Capelinha da Borda da Mata preserva fé, memória e tradição em Holambra

Capelinha da Borda da Mata preserva fé, memória e tradição em Holambra

Na região da Borda da Mata, uma pequena capela mantém viva uma tradição marcada pela fé e pelo respeito à memória coletiva. Conhecida como Capelinha da Borda da Mata, a construção existe há mais de 70 anos, possivelmente entre as décadas de 1940 e 1950, e se consolidou como um local onde moradores depositam imagens religiosas, como santos, crucifixos e outros objetos de devoção.

Muitas dessas peças estão danificadas pelo tempo, mas, para a comunidade, não devem ser descartadas. O gesto simbólico de deixá-las na capelinha expressa devoção, pertencimento e respeito às crenças populares, transformando o espaço em um ponto silencioso de memória e espiritualidade.

Origem marcada pela memória popular

A origem da Capelinha da Borda da Mata está ligada a uma narrativa preservada pela tradição oral ao longo de décadas. Existem diferentes versões sobre sua história; para esta edição do Jornal da Cidade, publicamos o relato que segue.

Segundo relatos populares, a capela teria sido erguida no local onde ocorreu um crime trágico, envolvendo a morte de um homem de origem suíça, supostamente motivada por uma dívida não paga.

De acordo com a tradição oral, o autor do crime teria sido um trabalhador chamado Salvador, que enfrentava uma grave infecção no pé, já em estado avançado de gangrena.
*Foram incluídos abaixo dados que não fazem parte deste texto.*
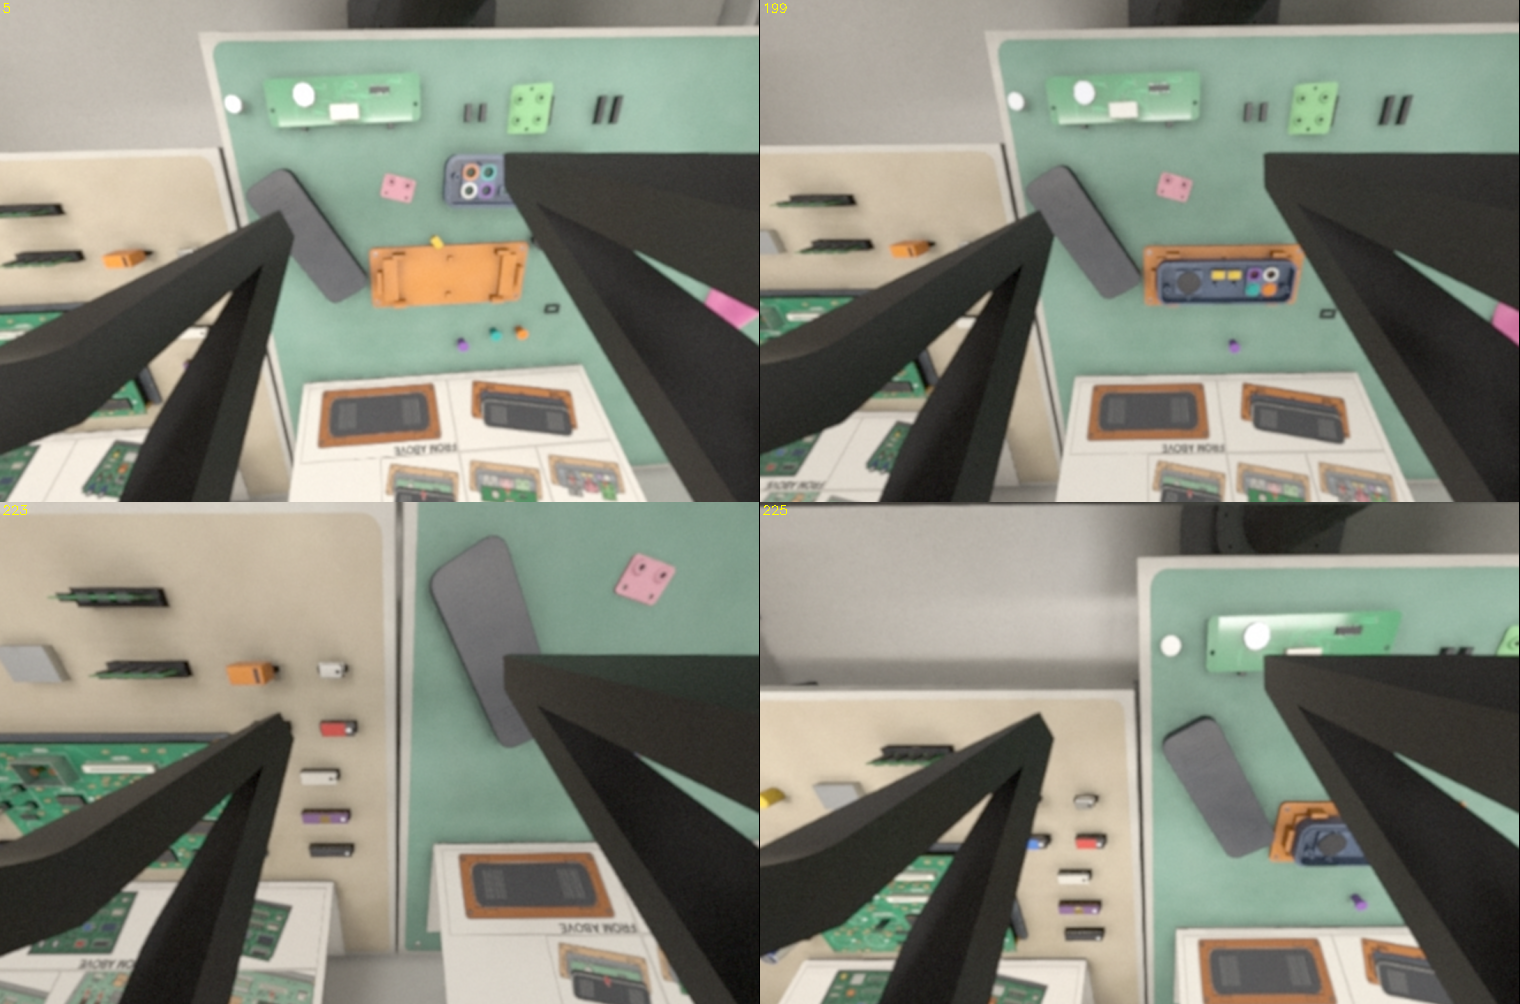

Sem receber o pagamento que lhe permitiria buscar tratamento médico, teria aguardado o patrão em uma estrada próxima à mata, onde o crime ocorreu.

Ainda segundo os relatos, Salvador tentou fugir, mas acabou entregue à polícia por alguém da própria família. Após cumprir pena, retornou a Holambra anos depois, marcado pelas sequelas físicas e vivendo de favores. Próximo do fim da vida, teria buscado abrigo justamente no local onde hoje se encontra a capelinha.

Embora a construção da capela seja anterior à saída de Salvador da prisão, com o passar do tempo o espaço passou a ser interpretado pela comunidade como um símbolo de arrependimento, fé e memória. A capelinha permanece até hoje como um marco silencioso de uma história que mistura fatos, crenças e lendas, preservada pelo imaginário popular.

Cabe ressaltar que não há registros históricos oficiais conhecidos que confirmem essa narrativa, tratando-se de uma tradição oral mantida pela memória coletiva da comunidade.

Preservação voluntária e cuidado coletivo

Há cerca de cinco anos, a Capelinha da Borda da Mata vem sendo cuidada de forma voluntária pelo grupo Amigos da Cachoeira. O trabalho inclui a manutenção do espaço, a limpeza do entorno e a preservação de seu valor simbólico, garantindo que o local continue sendo um ponto de fé, respeito e acolhimento.

Recentemente, a capelinha passou por uma reforma estrutural que reforçou suas paredes, telhado e melhorou suas condições de conservação. A intervenção foi realizada por voluntários, com apoio da Prefeitura, que contribuiu com materiais e mão de obra, em uma ação conjunta que evidencia a importância do cuidado comunitário com o patrimônio local.

Mais do que preservar uma pequena construção, a iniciativa protege a fé popular e as tradições culturais que atravessam gerações e fazem parte da identidade do interior brasileiro.

Assim, a Capelinha da Borda da Mata segue como símbolo de pertencimento, memória e responsabilidade compartilhada, um espaço simples, mas carregado de significados, que reafirma a preservação do patrimônio cultural como um exercício de cidadania.